This is the stage where a scanner/copier becomes your friend. wink
Posted By: knute974 Re: Homework - 01/31/12 05:56 PM
Originally Posted by lmp
Most 8yos would be able to play outside afterschool and not have to come in and do at least an hour or more of math HW.

Not around here. Both gt and non-gt parents complain about the volume of homework at our school. We have the same deal as many others. Mind-numbing worksheets, weekly spelling/vocab packets with an activity every day, daily reading commitments and long term projects mean that most kids at our school have had 1-2 hours of homework per night since first grade.

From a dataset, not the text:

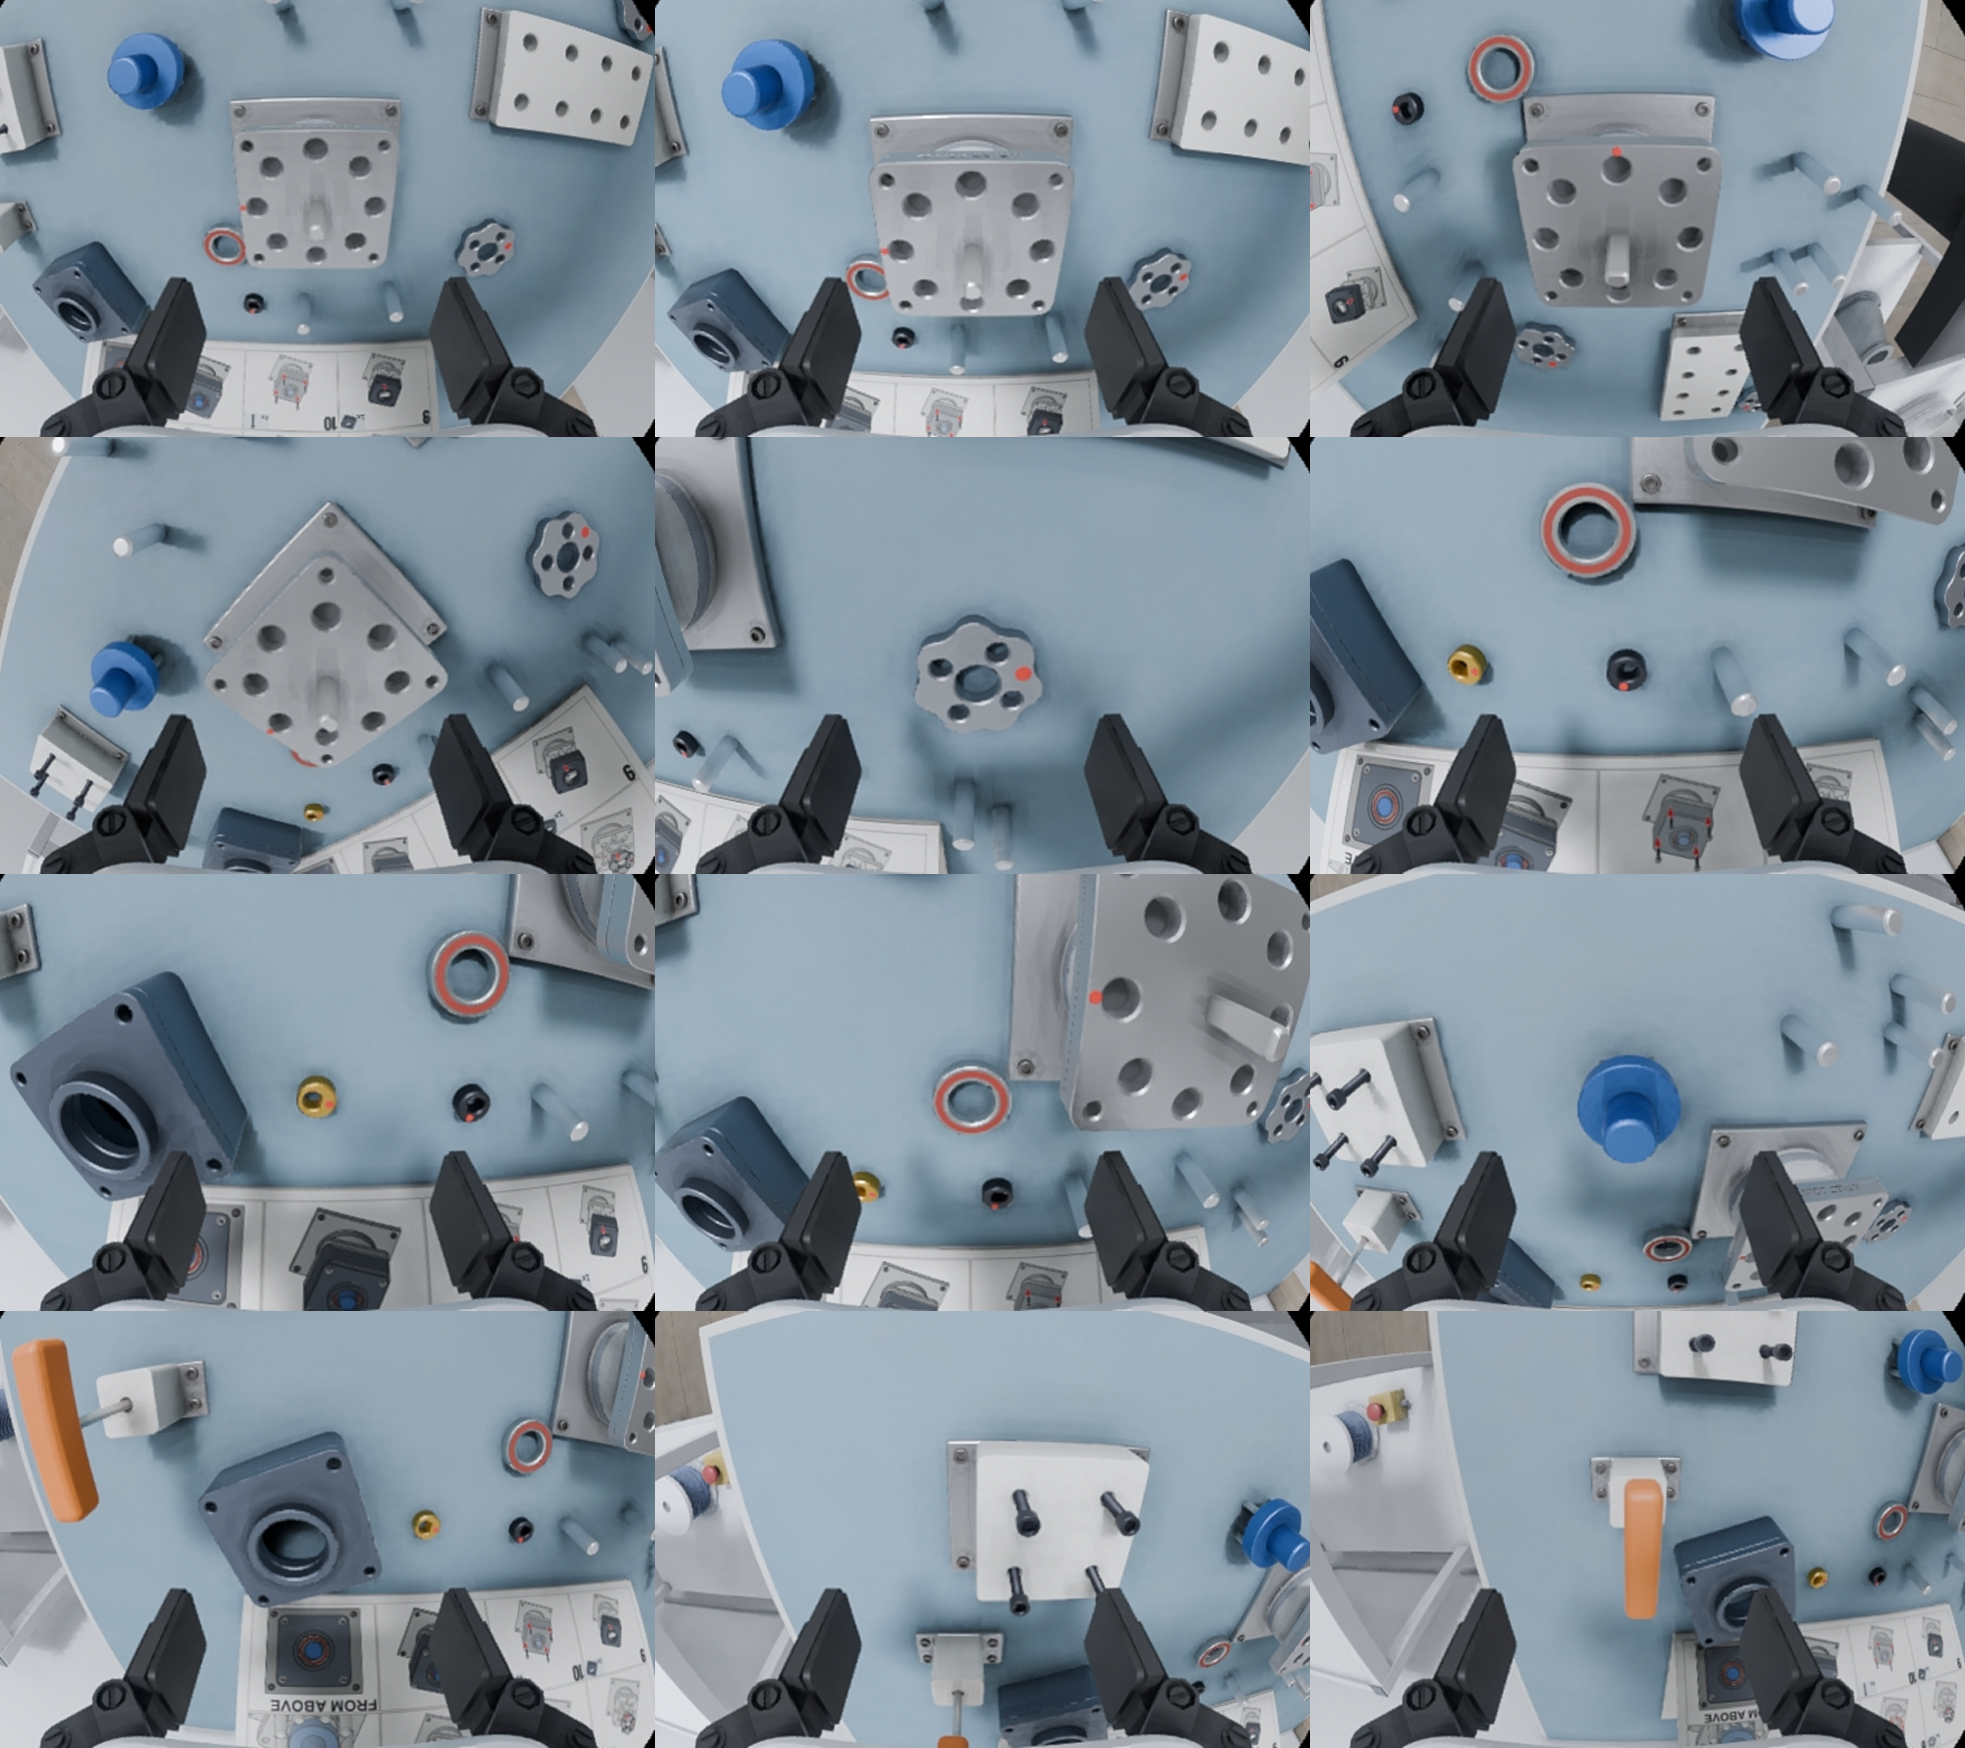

I made my oldest do everything and demanded high quality work. Over the years, my mindset has shifted dramatically. For meaningful, homework, I still have high standards. If a homework assignment seems repetitive and asinine, I've told my kids that these assignments merit "good enough" work. It has led to conversations about determining what work is important/relevant and what work is busy work that you can hustle through.
Posted By: ColinsMum Re: Homework - 01/31/12 06:12 PM
And in the meantime, my DS8's highly academically successful school gives no written homework at all. His school day does run until 6pm, but there's more than an hour of free time every day for clubs, play etc. in there, and more than an hour of sports every day.

(In earlier years, the school day finished at 3pm and he did have some reading and spelling revision to do at home; now even that fits into school hours if he wants it to. Later - the school takes children up to 13yos - he'll have revision that won't fit into school hours, but they retain a no-compulsory-written-homework policy all the way.)

IMO, tidying his room and fitting in music practice gives him all the practice he needs at time management, and this is a policy more schools should copy! (Of course, when I was at school it was standard policy, but that's another story...)
Posted By: ultramarina Re: Homework - 01/31/12 06:29 PM
Hmm--no homework sounds good, but school till 6pm does not! Doesn't sound like enough unstructured time for me. And my DD is not at all into team sports (apple doth not fall far from the tree) but loves to play actively outside...
Posted By: MegMeg Re: Homework - 01/31/12 06:40 PM
It's important to distinguish two (alleged) purposes of homework: 1) improving learning, and 2) teaching work ethic and organizational skills.

I personally think the second one is a weak argument, until kids are into their teens and learning to organize an open-ended, long-term assignment. For an elementary school kid, I think a much more meaningful lesson is imparted if the kid has to do things they don't like that are ACTUALLY USEFUL, like chores around the house. Doing pedagogically useless homework purely to teach them to do things they don't like seems like an insane distortion of the values it's supposed to impart. Not to mention an egregious intrusion of the schools into the family's role in teaching values.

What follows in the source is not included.